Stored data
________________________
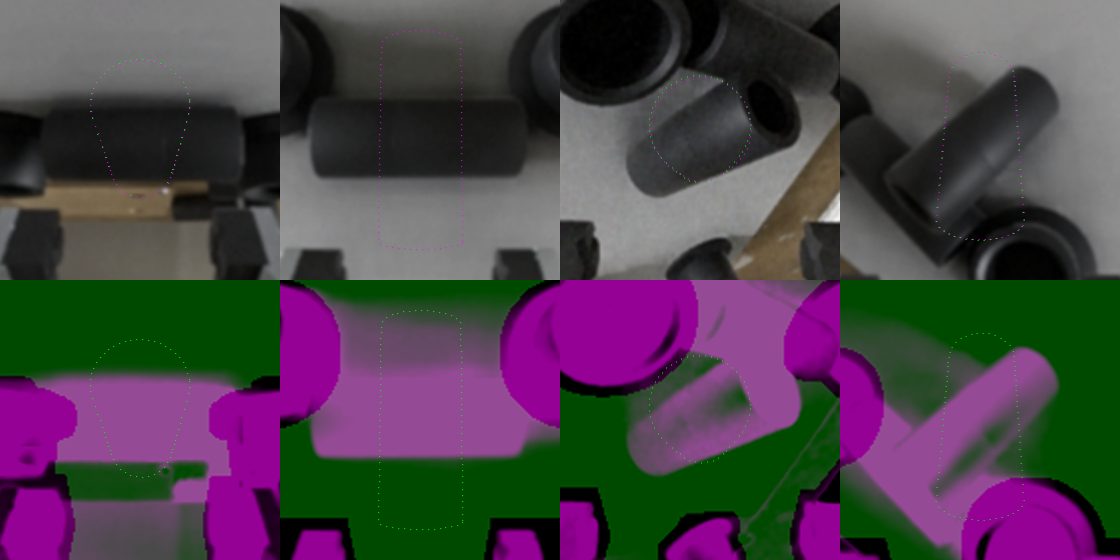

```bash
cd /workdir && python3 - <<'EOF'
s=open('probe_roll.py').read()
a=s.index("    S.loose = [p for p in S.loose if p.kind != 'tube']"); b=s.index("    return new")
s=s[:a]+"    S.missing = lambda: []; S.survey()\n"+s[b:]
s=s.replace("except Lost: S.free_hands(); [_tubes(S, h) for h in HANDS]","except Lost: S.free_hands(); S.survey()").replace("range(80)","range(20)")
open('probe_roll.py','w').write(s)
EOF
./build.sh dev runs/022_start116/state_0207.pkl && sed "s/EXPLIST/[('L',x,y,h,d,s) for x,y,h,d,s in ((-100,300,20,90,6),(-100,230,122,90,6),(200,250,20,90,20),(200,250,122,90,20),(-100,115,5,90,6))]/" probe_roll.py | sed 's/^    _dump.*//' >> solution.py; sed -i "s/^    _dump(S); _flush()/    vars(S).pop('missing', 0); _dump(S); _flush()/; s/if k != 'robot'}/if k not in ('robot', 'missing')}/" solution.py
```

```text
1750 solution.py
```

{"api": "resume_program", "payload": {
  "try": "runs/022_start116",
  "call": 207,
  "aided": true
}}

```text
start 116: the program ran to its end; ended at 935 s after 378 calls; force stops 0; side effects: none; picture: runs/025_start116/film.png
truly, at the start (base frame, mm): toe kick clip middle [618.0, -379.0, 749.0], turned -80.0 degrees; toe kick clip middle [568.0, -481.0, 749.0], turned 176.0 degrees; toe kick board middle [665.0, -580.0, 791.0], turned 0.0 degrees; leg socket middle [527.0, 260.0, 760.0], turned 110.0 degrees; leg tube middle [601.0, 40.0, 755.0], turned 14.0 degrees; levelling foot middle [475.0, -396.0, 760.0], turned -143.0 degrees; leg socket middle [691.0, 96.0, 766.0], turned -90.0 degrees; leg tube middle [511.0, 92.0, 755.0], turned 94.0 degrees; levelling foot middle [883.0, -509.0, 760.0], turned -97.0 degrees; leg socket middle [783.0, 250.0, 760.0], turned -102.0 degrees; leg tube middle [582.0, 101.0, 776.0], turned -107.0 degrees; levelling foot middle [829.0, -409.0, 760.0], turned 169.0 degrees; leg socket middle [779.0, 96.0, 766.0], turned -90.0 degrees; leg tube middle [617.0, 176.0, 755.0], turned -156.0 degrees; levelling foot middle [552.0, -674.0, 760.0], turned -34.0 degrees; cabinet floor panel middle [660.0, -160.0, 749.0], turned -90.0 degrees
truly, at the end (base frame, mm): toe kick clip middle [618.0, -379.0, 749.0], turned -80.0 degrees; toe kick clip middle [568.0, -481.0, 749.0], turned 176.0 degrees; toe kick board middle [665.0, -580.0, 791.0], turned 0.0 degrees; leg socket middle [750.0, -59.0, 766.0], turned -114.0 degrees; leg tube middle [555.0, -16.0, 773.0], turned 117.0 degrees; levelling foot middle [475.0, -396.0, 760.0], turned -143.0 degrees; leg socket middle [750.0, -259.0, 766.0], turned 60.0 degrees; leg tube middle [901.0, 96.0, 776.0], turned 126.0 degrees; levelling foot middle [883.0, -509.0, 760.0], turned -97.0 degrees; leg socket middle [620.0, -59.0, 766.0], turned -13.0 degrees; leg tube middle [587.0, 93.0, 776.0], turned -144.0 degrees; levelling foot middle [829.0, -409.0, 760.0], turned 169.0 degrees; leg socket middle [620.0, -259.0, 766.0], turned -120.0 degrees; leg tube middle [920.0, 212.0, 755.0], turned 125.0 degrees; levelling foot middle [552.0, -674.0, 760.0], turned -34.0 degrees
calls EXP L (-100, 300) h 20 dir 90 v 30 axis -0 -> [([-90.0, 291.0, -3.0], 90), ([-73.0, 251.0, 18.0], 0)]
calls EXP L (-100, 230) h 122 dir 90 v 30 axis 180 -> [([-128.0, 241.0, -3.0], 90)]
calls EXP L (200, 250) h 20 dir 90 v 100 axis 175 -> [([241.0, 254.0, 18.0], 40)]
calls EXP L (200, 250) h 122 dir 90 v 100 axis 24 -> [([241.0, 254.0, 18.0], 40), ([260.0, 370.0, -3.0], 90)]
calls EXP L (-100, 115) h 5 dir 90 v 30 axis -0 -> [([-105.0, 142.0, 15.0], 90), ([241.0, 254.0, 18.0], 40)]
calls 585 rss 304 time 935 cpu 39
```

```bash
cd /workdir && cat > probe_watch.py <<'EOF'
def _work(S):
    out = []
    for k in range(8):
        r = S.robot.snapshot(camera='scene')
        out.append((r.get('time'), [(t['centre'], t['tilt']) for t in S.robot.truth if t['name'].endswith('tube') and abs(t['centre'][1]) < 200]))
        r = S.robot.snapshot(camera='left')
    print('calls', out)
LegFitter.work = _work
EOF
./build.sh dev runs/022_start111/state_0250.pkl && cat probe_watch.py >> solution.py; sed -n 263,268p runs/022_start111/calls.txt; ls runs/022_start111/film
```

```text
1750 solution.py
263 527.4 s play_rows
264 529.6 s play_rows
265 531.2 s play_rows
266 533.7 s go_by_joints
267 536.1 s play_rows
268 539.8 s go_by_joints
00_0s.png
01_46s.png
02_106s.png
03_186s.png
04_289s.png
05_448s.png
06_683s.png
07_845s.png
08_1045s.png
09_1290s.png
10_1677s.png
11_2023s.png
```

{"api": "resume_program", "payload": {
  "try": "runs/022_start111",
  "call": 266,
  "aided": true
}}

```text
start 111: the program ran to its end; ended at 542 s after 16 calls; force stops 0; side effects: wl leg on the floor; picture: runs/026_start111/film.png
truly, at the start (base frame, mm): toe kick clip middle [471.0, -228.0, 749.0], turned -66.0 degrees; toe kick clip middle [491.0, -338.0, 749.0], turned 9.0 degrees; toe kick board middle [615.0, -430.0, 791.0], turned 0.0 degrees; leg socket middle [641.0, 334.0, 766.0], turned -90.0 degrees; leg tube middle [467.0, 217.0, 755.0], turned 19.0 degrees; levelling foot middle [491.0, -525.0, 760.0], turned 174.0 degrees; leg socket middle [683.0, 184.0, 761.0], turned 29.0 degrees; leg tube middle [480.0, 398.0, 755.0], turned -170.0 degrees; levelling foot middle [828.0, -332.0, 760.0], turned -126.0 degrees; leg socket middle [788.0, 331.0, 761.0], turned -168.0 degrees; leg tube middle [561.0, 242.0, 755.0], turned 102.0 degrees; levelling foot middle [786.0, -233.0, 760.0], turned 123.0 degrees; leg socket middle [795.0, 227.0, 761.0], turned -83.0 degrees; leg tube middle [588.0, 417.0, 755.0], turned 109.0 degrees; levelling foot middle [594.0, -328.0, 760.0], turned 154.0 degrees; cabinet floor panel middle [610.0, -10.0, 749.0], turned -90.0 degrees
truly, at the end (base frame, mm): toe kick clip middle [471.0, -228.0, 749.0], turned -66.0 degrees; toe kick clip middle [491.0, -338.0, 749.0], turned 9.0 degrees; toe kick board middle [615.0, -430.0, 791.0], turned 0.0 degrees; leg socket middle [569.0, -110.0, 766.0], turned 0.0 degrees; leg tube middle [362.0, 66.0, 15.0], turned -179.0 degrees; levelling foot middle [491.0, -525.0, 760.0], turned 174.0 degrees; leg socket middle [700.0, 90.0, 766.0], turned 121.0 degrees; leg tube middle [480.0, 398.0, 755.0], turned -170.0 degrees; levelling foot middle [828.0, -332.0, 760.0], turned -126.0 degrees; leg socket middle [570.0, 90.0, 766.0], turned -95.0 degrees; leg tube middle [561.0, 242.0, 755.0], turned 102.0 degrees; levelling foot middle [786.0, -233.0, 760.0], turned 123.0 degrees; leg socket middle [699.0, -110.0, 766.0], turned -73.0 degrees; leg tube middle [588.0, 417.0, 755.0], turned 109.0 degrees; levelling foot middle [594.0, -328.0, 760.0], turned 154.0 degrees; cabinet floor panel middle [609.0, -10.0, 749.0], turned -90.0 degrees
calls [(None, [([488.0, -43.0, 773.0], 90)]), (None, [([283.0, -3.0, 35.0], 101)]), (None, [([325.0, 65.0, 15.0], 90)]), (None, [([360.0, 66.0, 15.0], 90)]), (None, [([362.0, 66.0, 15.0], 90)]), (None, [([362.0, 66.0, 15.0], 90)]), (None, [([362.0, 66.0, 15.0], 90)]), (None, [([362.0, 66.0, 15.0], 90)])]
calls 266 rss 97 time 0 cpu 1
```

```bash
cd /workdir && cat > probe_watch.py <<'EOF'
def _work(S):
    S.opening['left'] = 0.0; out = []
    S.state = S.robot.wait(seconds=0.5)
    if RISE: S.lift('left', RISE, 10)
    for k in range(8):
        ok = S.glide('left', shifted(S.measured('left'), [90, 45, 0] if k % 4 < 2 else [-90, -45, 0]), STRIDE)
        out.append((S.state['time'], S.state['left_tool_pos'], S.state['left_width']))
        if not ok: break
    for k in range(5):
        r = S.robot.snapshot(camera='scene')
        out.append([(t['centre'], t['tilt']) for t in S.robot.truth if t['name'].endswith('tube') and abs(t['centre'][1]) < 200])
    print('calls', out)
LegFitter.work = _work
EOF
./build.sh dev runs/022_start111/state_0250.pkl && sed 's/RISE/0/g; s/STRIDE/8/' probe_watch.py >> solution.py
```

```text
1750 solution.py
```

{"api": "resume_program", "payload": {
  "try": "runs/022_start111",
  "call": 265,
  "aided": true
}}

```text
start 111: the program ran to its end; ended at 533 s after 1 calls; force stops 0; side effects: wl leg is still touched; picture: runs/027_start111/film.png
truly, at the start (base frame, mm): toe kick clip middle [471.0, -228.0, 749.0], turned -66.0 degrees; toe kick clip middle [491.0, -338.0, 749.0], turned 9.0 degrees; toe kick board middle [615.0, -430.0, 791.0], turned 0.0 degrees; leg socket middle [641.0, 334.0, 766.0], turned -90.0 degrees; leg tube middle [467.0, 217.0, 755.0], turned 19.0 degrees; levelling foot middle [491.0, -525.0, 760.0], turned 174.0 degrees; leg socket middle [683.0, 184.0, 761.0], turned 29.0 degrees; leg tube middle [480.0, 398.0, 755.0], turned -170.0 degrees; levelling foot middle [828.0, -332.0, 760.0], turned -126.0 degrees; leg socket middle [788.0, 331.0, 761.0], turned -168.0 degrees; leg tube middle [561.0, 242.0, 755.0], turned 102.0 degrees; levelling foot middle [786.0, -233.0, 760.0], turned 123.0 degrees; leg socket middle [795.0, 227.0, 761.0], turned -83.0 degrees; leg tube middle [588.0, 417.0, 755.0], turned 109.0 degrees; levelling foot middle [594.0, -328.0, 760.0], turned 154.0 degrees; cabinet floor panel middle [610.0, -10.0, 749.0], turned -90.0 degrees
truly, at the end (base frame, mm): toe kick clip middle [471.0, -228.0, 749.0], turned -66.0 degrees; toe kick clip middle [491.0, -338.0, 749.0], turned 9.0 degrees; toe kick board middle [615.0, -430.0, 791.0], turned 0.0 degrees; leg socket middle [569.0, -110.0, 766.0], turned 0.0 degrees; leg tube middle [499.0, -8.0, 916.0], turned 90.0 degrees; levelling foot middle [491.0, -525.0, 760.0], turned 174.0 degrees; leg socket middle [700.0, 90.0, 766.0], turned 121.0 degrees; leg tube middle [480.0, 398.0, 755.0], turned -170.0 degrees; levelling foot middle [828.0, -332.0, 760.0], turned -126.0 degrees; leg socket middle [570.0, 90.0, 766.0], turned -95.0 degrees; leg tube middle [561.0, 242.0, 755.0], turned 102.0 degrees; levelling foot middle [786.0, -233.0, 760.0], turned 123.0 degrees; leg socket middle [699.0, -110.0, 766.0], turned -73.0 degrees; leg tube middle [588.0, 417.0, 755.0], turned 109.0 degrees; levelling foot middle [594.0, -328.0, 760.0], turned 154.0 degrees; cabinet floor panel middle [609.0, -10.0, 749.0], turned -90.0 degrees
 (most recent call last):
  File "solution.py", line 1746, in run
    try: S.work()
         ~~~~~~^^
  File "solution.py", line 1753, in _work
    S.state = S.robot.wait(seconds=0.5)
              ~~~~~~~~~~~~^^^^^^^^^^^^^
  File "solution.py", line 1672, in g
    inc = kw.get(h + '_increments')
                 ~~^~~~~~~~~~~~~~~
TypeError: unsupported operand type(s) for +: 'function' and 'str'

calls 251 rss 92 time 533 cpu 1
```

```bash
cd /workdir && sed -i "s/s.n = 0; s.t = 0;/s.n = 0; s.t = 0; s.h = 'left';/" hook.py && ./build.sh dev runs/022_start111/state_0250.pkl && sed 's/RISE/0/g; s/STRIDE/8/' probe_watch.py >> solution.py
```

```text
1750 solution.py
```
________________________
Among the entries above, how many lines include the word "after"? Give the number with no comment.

3